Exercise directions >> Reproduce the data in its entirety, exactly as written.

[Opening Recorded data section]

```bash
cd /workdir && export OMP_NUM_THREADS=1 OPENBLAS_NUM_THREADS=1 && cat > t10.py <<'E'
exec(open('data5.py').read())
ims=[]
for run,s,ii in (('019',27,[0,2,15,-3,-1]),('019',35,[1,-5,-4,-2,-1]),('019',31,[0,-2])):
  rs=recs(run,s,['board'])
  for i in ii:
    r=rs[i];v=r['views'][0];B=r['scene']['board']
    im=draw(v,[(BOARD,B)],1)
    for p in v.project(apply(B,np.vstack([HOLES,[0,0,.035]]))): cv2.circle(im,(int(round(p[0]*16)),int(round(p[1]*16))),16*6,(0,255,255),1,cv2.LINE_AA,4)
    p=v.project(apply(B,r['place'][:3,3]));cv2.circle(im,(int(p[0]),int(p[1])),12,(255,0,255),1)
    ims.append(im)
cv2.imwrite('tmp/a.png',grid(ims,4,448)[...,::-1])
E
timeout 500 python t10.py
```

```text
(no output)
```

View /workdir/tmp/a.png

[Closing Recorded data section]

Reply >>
```bash
cd /workdir && export OMP_NUM_THREADS=1 OPENBLAS_NUM_THREADS=1 && cat > t10.py <<'E'
exec(open('data5.py').read())
ims=[]
for run,s,ii in (('019',27,[0,2,15,-3,-1]),('019',35,[1,-5,-4,-2,-1]),('019',31,[0,-2])):
  rs=recs(run,s,['board'])
  for i in ii:
    r=rs[i];v=r['views'][0];B=r['scene']['board']
    im=draw(v,[(BOARD,B)],1)
    for p in v.project(apply(B,np.vstack([HOLES,[0,0,.035]]))): cv2.circle(im,(int(round(p[0]*16)),int(round(p[1]*16))),16*6,(0,255,255),1,cv2.LINE_AA,4)
    p=v.project(apply(B,r['place'][:3,3]));cv2.circle(im,(int(p[0]),int(p[1])),12,(255,0,255),1)
    ims.append(im)
cv2.imwrite('tmp/a.png',grid(ims,4,448)[...,::-1])
E
timeout 500 python t10.py
```

```text
(no output)
```

View /workdir/tmp/a.png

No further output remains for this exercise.